Sure they made decisions I didn’t agree with.  I wish they had included the scene where District 11 sent Katniss the bread.  Peeta and Katniss were in pretty good shape after the games, where in the book they were almost dead and so on.  But what I loved was that the focus of the movie was not the love triangle between Katniss, Peeta and Gale, but rather the social commentary on our infatuation with violence, our cultural obsession with being entertained by the misery and destruction of others via reality TV.  The fact that the comfortable “capital” is wealthy because of the poverty of the “Districts”.

This film, and these books I think are a gift to the church.  Fascinating conversations can be started from this film.  Just asking our young people where they place themselves in the story can be a fascinating discussion.  We typically want to associate ourselves with the good guys, the underdogs, but we need to push our youth to stretch and see how much we are like the Capitol, satiated and oblivious to the destruction our lives cause.  We need to lead them to the realization that this is not just a action movie, but is really an anti-action movie.  Why is Katniss and Peeta not happy when they win?  Why does Katniss waste time decorating the body of deceased competitor?  Why does she waste time mourning, and why does this lead to District 11 revolting?  Why do the film makers make all the shots from the Capitals prospective clean and steady, where shots from the Districts perspective were gritty and shaky?  Why so little music throughout the film?

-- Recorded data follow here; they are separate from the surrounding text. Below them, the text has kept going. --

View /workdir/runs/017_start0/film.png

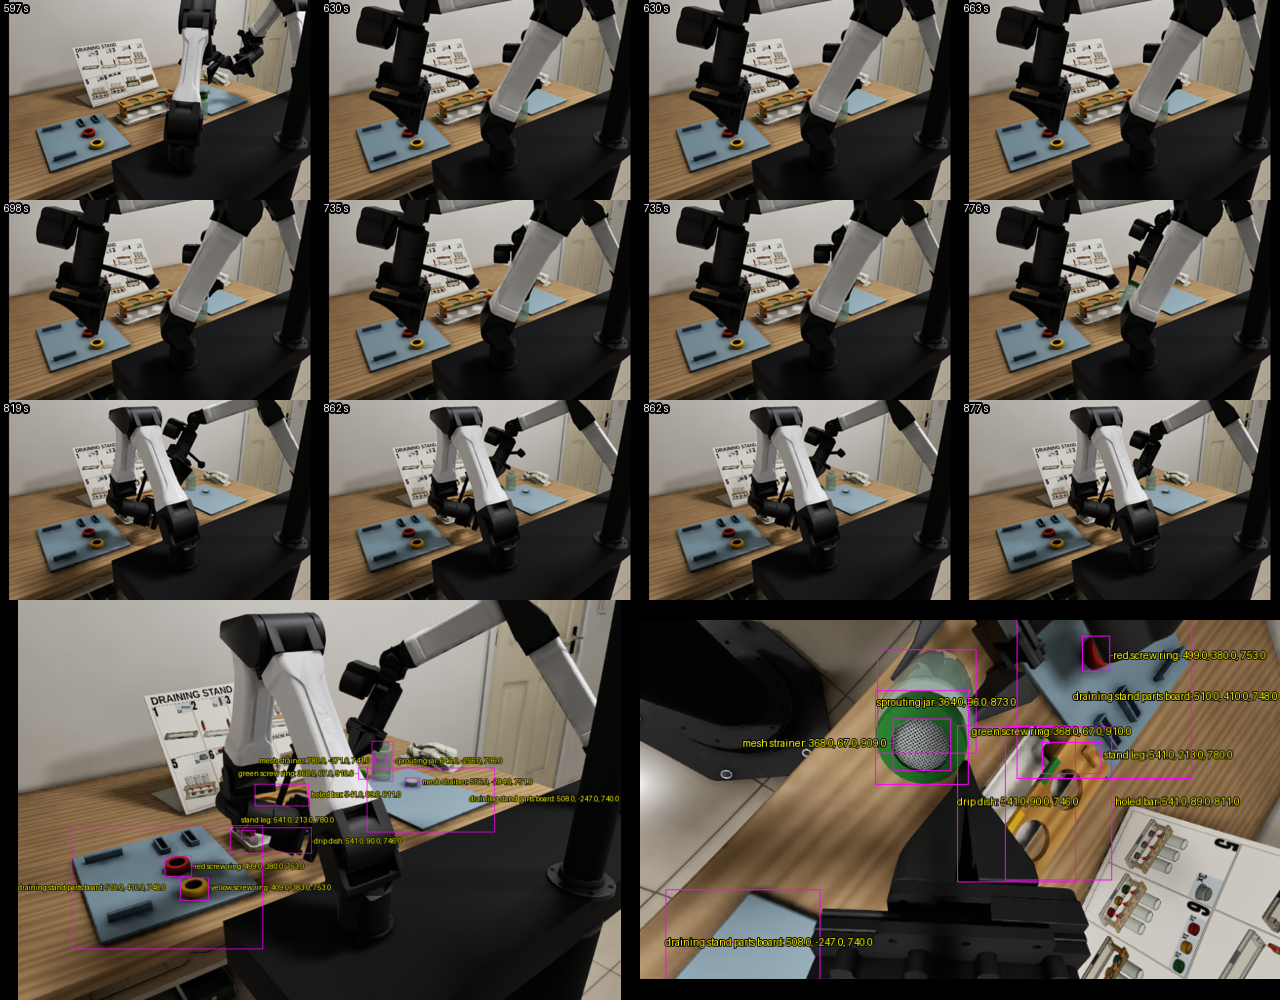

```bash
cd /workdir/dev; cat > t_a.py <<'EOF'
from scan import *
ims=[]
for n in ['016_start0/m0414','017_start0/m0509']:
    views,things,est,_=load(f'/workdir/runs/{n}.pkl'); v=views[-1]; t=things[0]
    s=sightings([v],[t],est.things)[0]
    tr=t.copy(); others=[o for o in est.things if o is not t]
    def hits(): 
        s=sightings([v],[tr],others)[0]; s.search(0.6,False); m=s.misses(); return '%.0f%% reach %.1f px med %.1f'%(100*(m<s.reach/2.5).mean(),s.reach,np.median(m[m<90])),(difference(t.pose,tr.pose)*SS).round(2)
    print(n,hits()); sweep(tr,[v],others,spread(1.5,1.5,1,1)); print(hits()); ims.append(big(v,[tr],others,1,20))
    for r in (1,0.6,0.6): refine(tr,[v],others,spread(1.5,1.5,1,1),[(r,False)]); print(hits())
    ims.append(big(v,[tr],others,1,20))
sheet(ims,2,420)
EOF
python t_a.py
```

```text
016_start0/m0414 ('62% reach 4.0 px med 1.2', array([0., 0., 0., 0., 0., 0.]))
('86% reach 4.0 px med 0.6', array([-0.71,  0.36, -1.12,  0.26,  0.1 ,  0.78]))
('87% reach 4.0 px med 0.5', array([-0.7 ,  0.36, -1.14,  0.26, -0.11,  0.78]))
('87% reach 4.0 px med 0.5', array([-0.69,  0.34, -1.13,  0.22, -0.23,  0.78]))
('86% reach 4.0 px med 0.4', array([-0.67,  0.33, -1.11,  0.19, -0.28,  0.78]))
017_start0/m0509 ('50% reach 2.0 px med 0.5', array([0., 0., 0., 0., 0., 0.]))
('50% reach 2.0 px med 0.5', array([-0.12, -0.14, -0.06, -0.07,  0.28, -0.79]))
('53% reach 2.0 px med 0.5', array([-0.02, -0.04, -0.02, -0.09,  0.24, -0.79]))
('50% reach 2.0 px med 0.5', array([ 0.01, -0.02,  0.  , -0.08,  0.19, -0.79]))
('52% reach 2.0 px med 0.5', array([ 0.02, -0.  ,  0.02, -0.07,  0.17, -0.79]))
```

These questions and others can lead our young people into a deeper understanding of the film, lead them beyond getting excited by the violence into seeing the violence that we are complacent in.

Finally, we can ask the question that we should always bring our youth to: how does our Christian faith interact with this story?  This is a fascinating story to explore this question.  What does our faith say about violence, oppression and poverty? What does our faith say about wealth, power and comfort? Though the answers may seem obvious to these questions, we then need look if the answers we come to are reflected by the Christianity, by our church, by us individually.

And once we have had these important conversations we need to ask the question that gets to the root of it all,  the one that really matters, which is obviously is she going to choose Peeta or Gale?  Shoot, I have to choose a team again!